Gerasim is, after all, merely the butler to Ivan Ilyich: he is no family relation and so there is no reason that he should figure so predominantly in the transformation of Ivan Ilyich’s soul from darkness and confusion to light and love at the end.
Yet, it is by his example of genuine goodness, care, concern, regard, charity, sympathy, empathy and a willingness to serve, which above all is the main thing that gives suffering its salvific character (it is linked to the service of God), that Ivan Ilyich sees what he himself has been missing all his life: the grace of God in his own soul.
Now, having lived within his own thoughts for so long, having no other option but to do so because of his illness—having no access to the mirth and merriments and distractions that Fyodor Karamazov pursues in Dostoevsky’s work—Ivan Ilyich is finally face to face with the fact that his soul is dark, empty, confused, tormented and unhappy. All of this is quite intolerable for him and is a bear to others as a result.
Yet, Gerasim alone suffers it all: he alone puts up with his employer for the sole reason that he is meek and mild of heart. Gerasim is the Alyosha of Tolstoy’s short story—he is the example of the light in living flesh, the living example of God’s grace, that the sinner needs to make his suffering meaningful and to transform through the infusion of grace that comes from this recognition and the acceptance of it.
Ivan Karamazov quite frequently comes to the recognition and is filled with rapture by it—for example, when he is kissed by Alyosha in one of the defining moments of the novel wherein Alyosha resembles Christ, Ivan Karamazov is filled with “some kind of rapture” as Dostoevsky puts it (263)—but, of course, it is only a recognition and not an acceptance. That is the difference.

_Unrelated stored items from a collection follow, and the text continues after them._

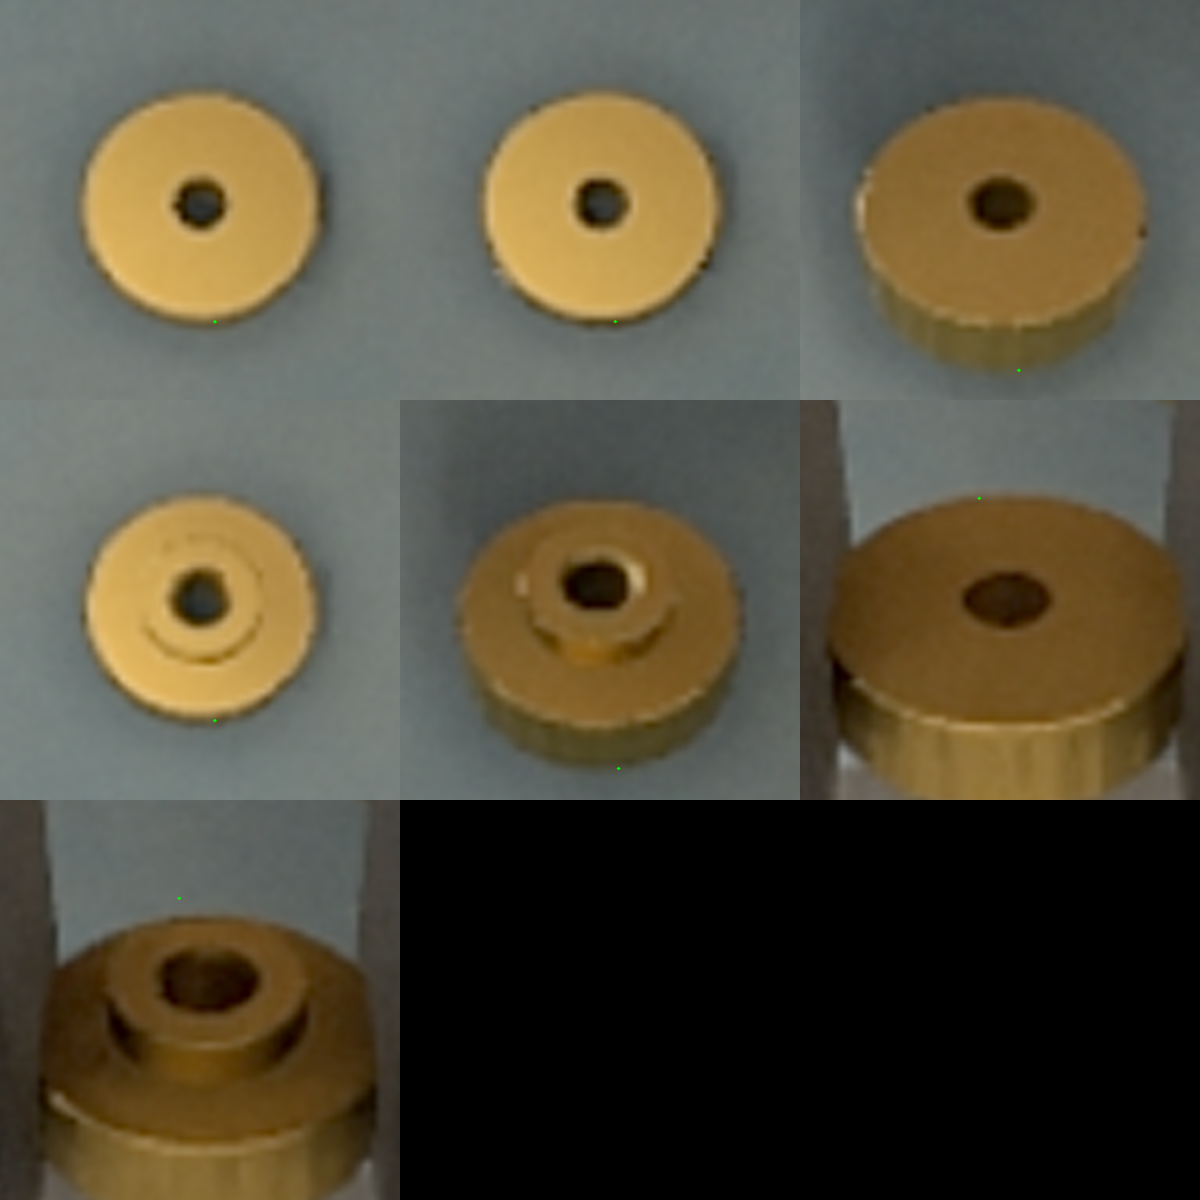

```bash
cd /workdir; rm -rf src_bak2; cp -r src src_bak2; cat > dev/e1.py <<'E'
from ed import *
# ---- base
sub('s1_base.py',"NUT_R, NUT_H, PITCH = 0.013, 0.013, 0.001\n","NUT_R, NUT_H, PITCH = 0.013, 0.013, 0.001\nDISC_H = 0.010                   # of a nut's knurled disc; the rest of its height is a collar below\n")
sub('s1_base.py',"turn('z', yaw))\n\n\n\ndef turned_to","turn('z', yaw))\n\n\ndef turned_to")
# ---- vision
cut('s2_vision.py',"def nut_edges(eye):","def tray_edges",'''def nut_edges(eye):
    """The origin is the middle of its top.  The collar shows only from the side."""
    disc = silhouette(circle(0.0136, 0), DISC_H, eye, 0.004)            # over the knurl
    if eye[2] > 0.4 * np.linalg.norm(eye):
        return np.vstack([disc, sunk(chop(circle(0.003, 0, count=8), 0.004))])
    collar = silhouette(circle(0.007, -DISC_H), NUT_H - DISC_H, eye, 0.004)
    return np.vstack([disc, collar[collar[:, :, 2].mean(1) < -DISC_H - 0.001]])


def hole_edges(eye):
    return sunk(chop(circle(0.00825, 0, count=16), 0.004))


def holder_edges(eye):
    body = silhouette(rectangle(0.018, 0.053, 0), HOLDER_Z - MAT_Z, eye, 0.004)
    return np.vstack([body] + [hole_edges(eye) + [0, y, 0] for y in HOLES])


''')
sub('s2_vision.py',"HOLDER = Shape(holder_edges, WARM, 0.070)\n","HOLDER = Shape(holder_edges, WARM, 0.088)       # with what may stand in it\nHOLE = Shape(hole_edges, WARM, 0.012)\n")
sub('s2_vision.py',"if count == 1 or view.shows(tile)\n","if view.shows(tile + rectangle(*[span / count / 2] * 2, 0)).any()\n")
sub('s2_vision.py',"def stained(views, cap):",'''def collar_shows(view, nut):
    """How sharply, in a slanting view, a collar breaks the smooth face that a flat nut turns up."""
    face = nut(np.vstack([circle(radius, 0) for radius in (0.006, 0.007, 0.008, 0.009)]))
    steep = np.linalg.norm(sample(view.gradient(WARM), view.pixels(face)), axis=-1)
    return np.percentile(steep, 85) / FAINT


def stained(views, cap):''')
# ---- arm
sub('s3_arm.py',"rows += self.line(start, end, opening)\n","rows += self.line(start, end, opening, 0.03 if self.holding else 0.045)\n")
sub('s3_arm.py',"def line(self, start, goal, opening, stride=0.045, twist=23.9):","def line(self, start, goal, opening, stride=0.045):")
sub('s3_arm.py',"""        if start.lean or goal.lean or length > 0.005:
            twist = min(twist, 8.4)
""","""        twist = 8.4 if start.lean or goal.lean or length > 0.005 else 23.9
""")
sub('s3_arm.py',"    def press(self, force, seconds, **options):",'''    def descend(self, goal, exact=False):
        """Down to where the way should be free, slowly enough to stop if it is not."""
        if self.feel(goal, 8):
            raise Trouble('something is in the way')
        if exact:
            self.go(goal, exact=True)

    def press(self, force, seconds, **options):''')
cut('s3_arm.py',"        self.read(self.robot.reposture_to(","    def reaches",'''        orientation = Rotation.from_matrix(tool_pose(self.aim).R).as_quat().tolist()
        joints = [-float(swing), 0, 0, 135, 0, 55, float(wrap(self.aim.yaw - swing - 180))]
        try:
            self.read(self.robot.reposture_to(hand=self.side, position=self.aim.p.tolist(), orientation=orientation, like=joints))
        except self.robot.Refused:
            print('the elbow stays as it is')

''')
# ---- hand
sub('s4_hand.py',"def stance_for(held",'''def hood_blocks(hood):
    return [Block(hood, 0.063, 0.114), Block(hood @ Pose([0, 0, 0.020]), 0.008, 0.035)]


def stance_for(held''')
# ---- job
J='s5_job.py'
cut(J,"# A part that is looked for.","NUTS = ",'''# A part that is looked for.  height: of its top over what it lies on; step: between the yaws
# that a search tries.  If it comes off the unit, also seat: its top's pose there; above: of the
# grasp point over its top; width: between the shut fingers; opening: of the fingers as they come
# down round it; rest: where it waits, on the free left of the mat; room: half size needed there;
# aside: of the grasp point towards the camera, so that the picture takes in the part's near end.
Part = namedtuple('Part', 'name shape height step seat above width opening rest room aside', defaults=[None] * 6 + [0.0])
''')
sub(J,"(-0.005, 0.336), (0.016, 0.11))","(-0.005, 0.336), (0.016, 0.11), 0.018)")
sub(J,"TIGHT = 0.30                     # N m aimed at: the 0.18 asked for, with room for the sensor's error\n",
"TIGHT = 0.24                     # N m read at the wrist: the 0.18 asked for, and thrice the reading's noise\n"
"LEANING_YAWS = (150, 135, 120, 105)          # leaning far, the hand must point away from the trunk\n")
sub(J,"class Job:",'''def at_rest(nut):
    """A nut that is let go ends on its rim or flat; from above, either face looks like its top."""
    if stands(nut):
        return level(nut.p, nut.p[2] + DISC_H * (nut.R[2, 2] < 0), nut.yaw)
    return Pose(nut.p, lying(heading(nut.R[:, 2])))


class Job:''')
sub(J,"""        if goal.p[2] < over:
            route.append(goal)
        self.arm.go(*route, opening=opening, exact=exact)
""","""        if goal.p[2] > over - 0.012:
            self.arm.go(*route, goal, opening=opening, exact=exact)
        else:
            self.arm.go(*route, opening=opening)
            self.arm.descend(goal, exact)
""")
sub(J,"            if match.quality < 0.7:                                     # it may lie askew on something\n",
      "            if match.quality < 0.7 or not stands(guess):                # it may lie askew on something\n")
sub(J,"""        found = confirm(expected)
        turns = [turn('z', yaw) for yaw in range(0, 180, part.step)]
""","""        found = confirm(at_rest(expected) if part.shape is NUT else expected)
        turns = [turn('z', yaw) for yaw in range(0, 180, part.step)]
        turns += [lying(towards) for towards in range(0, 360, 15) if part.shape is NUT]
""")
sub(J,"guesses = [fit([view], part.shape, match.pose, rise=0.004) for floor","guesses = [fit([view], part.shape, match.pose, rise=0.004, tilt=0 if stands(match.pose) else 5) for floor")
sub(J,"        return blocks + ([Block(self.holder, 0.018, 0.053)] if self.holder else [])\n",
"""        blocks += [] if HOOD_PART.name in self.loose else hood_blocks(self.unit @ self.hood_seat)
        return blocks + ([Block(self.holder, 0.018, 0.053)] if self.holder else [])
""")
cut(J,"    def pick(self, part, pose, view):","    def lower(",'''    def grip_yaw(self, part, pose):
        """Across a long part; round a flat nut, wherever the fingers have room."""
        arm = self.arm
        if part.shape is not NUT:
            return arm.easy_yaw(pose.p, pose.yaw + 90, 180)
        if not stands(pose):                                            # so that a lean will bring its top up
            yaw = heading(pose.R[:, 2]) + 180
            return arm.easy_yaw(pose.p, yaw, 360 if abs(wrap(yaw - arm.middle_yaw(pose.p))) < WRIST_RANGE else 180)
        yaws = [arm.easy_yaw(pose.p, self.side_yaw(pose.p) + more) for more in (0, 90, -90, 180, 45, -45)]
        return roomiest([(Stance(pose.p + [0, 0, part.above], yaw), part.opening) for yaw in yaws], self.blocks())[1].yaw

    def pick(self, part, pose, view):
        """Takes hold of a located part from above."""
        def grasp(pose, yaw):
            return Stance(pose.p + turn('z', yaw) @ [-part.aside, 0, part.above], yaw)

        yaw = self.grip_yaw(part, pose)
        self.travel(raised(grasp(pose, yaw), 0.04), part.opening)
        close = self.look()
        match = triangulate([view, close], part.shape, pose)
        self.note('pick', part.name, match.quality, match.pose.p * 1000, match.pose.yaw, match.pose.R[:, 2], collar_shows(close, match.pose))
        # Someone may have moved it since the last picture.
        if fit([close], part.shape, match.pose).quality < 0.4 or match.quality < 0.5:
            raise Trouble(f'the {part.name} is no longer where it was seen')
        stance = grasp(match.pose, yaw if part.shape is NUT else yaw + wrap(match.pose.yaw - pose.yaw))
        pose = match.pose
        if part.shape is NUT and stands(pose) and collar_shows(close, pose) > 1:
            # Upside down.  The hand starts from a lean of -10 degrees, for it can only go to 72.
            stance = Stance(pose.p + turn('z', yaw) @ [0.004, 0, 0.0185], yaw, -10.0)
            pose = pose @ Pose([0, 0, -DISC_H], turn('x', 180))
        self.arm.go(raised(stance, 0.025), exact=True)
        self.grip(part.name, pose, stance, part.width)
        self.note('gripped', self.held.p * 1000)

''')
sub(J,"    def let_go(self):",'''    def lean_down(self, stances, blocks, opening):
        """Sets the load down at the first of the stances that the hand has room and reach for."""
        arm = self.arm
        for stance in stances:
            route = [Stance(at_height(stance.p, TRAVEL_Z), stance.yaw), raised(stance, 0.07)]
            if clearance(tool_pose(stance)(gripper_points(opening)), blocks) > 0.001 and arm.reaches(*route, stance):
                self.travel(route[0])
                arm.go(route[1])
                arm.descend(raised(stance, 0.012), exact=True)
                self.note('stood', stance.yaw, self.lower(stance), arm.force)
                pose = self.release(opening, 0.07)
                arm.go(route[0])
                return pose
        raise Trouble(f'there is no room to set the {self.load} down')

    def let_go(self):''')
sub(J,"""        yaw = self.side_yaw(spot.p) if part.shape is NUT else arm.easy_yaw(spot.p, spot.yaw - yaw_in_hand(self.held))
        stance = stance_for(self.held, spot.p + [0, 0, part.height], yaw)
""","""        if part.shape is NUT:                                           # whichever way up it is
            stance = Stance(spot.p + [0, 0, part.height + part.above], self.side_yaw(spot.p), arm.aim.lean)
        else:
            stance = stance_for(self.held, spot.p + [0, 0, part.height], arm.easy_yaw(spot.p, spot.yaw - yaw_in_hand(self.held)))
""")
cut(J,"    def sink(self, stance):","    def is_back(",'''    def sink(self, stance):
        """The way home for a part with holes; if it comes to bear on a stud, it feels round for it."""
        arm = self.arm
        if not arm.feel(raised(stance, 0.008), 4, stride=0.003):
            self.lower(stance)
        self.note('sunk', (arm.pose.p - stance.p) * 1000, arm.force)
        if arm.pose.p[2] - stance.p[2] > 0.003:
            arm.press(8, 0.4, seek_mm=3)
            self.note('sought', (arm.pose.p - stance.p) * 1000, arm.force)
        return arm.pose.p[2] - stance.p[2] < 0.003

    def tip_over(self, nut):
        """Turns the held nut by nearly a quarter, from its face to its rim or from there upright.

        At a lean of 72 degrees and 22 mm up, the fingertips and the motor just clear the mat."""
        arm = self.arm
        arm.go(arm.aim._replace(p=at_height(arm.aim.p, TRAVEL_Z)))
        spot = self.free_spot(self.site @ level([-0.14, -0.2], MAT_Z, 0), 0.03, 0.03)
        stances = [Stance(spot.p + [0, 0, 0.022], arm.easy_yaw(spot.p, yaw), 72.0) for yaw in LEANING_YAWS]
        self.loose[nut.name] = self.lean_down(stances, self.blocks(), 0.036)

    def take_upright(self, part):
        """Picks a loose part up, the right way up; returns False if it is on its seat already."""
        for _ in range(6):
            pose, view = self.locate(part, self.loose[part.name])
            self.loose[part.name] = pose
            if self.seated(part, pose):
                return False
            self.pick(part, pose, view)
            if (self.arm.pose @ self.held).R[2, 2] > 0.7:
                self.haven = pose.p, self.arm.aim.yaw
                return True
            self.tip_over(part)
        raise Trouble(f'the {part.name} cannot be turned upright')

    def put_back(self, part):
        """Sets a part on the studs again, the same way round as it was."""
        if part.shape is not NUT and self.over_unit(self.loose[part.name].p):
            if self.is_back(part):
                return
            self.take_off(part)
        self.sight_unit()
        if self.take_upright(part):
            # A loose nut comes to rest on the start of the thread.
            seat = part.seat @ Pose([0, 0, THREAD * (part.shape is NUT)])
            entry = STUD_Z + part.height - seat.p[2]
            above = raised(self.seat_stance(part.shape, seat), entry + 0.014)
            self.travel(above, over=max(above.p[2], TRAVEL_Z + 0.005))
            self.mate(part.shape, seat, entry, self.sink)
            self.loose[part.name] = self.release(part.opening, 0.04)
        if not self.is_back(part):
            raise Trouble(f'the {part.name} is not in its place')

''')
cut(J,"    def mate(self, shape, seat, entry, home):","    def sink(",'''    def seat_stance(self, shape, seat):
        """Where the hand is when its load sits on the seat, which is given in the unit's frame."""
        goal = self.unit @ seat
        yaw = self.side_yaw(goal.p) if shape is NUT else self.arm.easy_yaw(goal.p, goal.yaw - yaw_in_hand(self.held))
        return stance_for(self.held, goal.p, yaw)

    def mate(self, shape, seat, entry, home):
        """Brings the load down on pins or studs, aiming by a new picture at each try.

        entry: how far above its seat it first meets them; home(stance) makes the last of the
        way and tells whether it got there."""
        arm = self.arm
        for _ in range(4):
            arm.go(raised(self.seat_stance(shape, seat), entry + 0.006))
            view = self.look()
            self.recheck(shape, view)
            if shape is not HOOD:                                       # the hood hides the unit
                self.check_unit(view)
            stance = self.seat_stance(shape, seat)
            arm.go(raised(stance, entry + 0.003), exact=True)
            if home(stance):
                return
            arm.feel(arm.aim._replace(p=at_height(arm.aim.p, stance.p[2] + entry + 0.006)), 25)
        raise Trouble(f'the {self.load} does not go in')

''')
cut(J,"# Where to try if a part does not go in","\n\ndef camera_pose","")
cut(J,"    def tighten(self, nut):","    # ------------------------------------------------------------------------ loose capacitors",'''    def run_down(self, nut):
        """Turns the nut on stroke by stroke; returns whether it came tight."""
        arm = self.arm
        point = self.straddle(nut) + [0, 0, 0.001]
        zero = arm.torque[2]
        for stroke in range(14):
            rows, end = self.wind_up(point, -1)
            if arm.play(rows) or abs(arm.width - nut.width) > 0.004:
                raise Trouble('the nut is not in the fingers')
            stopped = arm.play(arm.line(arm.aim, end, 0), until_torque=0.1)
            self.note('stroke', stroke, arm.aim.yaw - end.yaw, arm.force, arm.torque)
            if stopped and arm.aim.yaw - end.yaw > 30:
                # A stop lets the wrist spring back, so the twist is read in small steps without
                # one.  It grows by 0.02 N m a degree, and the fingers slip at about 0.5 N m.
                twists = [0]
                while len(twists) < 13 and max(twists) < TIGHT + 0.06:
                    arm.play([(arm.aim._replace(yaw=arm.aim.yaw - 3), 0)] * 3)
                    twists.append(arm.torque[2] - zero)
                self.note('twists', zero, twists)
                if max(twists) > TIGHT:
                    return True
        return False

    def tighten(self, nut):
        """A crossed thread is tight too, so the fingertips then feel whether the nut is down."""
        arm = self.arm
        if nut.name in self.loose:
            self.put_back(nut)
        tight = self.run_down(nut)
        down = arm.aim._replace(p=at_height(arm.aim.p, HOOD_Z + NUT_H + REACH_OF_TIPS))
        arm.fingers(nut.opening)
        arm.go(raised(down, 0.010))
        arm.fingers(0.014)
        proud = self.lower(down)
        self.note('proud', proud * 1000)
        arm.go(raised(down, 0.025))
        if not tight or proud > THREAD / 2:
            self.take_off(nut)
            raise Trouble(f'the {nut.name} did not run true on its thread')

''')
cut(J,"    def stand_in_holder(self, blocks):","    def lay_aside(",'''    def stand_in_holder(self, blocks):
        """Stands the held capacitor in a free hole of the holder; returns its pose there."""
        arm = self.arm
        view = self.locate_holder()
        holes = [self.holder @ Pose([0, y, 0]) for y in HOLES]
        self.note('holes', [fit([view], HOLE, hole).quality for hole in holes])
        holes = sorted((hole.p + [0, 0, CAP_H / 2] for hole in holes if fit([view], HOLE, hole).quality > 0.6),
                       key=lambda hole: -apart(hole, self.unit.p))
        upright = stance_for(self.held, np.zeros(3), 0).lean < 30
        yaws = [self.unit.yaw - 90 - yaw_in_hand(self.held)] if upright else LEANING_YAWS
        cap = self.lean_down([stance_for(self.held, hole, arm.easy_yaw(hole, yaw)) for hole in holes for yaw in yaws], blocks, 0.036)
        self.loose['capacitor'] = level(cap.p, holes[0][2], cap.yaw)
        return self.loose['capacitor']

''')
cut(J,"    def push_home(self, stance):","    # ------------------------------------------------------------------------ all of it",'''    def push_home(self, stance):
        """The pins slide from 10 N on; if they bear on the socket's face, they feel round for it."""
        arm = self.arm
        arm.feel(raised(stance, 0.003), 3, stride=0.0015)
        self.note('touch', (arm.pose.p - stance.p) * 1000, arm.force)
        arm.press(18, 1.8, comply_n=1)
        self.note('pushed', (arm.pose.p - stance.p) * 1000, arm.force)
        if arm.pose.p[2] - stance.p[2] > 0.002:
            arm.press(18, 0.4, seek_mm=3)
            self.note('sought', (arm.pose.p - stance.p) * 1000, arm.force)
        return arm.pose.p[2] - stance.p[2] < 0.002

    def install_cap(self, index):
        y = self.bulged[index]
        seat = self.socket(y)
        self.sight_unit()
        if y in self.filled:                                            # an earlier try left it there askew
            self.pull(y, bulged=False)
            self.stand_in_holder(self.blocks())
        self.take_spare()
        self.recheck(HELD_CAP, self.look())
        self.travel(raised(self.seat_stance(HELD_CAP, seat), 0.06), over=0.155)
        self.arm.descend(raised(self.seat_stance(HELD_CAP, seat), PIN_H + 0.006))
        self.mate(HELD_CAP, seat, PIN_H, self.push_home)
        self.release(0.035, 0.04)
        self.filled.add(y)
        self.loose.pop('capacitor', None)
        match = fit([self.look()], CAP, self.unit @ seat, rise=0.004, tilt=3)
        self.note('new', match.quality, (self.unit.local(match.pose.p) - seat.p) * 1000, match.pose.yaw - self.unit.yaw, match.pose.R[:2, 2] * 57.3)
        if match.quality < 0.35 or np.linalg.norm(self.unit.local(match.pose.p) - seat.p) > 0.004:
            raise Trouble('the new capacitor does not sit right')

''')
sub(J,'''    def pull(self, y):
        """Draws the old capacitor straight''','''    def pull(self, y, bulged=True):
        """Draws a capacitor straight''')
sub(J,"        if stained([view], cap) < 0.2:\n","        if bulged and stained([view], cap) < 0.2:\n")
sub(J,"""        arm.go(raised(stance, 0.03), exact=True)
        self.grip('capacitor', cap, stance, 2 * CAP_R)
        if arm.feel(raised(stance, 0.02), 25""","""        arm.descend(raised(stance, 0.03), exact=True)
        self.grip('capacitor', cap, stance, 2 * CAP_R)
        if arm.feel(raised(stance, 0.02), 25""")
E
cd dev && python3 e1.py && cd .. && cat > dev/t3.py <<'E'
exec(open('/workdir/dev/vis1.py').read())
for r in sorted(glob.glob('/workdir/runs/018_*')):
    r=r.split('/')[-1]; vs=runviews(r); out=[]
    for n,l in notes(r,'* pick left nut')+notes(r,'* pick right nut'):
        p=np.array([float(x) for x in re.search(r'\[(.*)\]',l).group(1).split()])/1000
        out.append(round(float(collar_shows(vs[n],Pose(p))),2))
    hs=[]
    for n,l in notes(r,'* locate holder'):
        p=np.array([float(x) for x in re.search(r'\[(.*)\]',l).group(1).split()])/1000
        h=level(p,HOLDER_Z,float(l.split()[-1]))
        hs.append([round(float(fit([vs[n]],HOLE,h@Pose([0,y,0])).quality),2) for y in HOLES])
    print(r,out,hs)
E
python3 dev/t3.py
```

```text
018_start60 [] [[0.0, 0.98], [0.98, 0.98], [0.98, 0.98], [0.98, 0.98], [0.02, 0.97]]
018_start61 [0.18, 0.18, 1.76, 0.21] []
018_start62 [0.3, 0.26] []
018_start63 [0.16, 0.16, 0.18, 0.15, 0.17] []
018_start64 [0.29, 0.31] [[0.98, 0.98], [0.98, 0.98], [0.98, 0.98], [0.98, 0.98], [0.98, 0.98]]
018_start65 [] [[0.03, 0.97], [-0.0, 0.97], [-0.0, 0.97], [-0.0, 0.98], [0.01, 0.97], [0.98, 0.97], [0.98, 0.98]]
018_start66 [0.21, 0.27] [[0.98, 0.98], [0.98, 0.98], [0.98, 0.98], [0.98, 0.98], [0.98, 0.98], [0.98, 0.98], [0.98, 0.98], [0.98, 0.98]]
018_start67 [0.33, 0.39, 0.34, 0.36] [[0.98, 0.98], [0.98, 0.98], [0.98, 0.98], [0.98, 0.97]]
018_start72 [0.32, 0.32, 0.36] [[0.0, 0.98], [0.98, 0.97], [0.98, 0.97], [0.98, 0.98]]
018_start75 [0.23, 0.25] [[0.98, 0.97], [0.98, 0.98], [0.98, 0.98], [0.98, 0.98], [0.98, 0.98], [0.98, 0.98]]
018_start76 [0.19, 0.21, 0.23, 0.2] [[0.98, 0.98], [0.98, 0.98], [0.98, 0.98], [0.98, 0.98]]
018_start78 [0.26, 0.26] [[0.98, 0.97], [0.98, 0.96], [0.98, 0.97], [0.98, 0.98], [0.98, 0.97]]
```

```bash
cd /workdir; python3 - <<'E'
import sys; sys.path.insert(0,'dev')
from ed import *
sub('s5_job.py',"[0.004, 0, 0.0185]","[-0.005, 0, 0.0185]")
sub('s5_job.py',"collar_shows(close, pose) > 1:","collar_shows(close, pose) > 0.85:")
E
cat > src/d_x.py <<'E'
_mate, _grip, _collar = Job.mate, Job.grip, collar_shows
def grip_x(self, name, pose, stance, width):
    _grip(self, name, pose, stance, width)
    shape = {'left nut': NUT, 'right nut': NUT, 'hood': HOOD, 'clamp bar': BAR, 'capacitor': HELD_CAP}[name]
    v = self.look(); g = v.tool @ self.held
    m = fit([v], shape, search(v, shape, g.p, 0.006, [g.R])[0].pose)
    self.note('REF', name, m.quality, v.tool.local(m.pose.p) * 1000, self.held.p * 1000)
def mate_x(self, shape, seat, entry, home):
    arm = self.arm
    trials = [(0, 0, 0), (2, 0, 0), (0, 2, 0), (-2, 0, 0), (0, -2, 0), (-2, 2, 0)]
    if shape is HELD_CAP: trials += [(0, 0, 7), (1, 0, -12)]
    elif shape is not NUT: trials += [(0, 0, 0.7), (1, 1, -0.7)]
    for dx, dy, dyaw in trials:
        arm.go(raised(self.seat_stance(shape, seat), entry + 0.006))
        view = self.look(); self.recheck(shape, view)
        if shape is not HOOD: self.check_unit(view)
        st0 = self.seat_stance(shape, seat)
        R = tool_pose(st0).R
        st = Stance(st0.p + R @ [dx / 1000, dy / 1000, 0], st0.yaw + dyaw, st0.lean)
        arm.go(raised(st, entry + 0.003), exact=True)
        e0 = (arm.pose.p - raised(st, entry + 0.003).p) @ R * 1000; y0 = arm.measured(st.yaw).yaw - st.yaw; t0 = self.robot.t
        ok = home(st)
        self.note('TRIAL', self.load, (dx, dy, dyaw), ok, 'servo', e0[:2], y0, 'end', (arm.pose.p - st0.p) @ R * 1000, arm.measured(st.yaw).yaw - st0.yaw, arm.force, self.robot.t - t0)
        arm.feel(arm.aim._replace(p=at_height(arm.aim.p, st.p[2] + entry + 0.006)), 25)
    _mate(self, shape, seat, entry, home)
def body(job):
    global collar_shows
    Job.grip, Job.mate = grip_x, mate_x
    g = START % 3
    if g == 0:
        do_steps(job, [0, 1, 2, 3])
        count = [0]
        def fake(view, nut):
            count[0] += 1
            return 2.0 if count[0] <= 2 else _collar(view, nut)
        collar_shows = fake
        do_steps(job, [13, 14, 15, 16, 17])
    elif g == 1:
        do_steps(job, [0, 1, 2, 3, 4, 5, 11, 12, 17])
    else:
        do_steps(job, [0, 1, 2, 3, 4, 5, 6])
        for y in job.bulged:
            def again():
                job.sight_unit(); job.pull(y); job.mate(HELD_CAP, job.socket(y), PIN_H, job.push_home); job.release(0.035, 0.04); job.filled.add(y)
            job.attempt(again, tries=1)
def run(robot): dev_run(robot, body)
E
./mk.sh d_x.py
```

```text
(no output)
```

The acceptance of the grace makes the suffering light (for my yoke is easy and my burden is light)—it makes the suffering transformative in a positive way. The refusal to accept suffering, to reject the idea that people suffer as a result of Original Sin, that there is a war between Heaven and Hell in the heart of every human being, that God and the Devil are fighting and the battleground is the human heart, mind and will—the refusal to.